10. Qu'il convient, quoi qu'il en soit de cette nullité constatée d'office, de considérer globalement ces deux décisions successives, toutes deux s'inscrivant dans le prolongement du même et unique traitement ambulatoire, dont le non-suivi est assorti de deux conséquences différentes, du fait du libellé – probablement erroné puisque selon la jurisprudence, le prononcé d'une mesure exclut l'octroi du sursis à l'exécution de la peine, dans la mesure où la loi soumet le prononcé de cette mesure (institutionnelle ou ambulatoire, cela importe peu puisque la terminologie légale est la même) à l'existence d'un risque de récidive qui implique nécessairement un pronostic négatif (ATF 135 IV 180 cons.2.3, auquel renvoie l'arrêt de la CPEN du 29.01.2015, cons.6.b) - du dispositif du jugement du 5 mai 2009,
que cela a probablement induit la première juge à traiter de manière séparée - quoique parfois confondue (on relèvera en particulier que l'ordonnance "portant révocation du sursis" du 3 mai 2012 se rattache en réalité à la fin de la suspension de la peine de 12 mois et fait suite à la non-comparution de X. à des audiences dont la convocation portait la précision qu'elles seraient consacrées à un "examen de sa situation, éventuellement révocation du sursis qui assortissait la peine prononcée le 5 mai 2009") - les deux questions,
que cette scission ne doit pas faire perdre de vue que la durée totale de privation de liberté à laquelle X. se trouve exposé – comme conséquence de la même absence de suivi du traitement ambulatoire – est de deux ans et demi, durée pour laquelle une défense obligatoire est imposée par la loi,
qu'indépendamment de la question de la nullité d'une décision rendue par une instance incompétente, il ne paraît pas opportun de laisser perdurer tout au long de la procédure une voie duale induite par un dispositif initial erroné et qu'il conviendrait dès lors que la première instance procède à un examen global de la situation, ce qui suppose l'annulation de la décision du 3 mai 2012 également (voir pour un autre cas d'application de l'art. 393 al.2 let. c CPP, ARMP.2015.19, cons. 6, du 24.04.2015; ou encore ARMP.2012.136 du 12.06.2013, non publié, où l'intérêt public manifeste à la cohérence des décisions rendues en matière d'entraide pénale internationale et l'importance des montants en jeu avaient conduit l'autorité de céans à examiner et annuler d'office la décision de classement querellée, même si les motifs invoqués dans le recours étaient mal fondés).

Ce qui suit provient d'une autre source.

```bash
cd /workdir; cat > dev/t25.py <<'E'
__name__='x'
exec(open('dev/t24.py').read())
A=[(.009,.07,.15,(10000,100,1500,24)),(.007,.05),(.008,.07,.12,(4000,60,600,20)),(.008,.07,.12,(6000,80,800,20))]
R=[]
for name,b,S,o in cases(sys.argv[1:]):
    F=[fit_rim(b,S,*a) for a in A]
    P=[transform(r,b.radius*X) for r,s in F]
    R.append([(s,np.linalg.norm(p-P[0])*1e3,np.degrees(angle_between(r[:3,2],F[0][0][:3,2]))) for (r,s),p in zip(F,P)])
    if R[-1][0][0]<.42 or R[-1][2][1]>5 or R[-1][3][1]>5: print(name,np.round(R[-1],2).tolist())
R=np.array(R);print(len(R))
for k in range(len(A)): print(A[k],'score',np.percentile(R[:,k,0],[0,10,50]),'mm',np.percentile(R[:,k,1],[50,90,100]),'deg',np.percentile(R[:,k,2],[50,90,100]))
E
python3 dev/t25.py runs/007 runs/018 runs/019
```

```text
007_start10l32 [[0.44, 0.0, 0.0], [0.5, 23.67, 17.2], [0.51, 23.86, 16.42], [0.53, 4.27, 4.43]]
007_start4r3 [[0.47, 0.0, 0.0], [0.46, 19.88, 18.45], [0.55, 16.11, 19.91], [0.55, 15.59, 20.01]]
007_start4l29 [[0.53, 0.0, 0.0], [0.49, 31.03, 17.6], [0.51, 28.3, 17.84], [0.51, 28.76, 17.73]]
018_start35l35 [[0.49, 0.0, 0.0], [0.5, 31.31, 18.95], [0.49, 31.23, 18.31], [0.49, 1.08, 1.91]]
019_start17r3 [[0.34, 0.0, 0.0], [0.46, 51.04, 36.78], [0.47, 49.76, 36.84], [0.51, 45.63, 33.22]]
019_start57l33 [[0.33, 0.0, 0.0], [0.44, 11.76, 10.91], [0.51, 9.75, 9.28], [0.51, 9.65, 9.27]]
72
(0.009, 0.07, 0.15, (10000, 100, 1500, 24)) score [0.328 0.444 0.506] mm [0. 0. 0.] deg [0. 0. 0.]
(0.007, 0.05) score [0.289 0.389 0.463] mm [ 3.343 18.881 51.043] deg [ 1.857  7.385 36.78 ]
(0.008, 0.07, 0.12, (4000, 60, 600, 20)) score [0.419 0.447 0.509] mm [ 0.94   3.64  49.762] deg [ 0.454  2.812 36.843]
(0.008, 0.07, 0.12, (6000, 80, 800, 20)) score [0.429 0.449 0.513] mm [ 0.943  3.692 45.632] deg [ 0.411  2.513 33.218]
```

11. Que dans cette perspective, l'autorité de recours ne peut qu'annuler l'ordonnance du 27 avril 2015 et celle du 3 mai 2012, le dossier étant renvoyé au président du Tribunal criminel en l'invitant à reprendre la procédure au sens des considérants après avoir pourvu X. d'un mandataire, intervenant comme défenseur obligatoire,
que les frais du présent arrêt resteront à la charge de l'Etat de Neuchâtel, sans allocation de dépens,
Par ces motifs,
l'Autorité de recours en matière pénale
1. Admet le recours au sens des considérants.
2. Annule la décision du 27 avril 2015, ainsi que l'ordonnance portant "révocation du sursis" du 3 mai 2012.
3. Renvoie le dossier au président du Tribunal criminel pour reprise de la procédure au sens des considérants.
4. Laisse les frais du présent arrêt à la charge de l'Etat de Neuchâtel.
5. N'alloue pas de dépens.
6. Notifie le présent arrêt à X., en France et au Tribunal régional des Montagnes et du Val-de-Ruz, à La Chaux-de-Fonds (CORR.2008.1).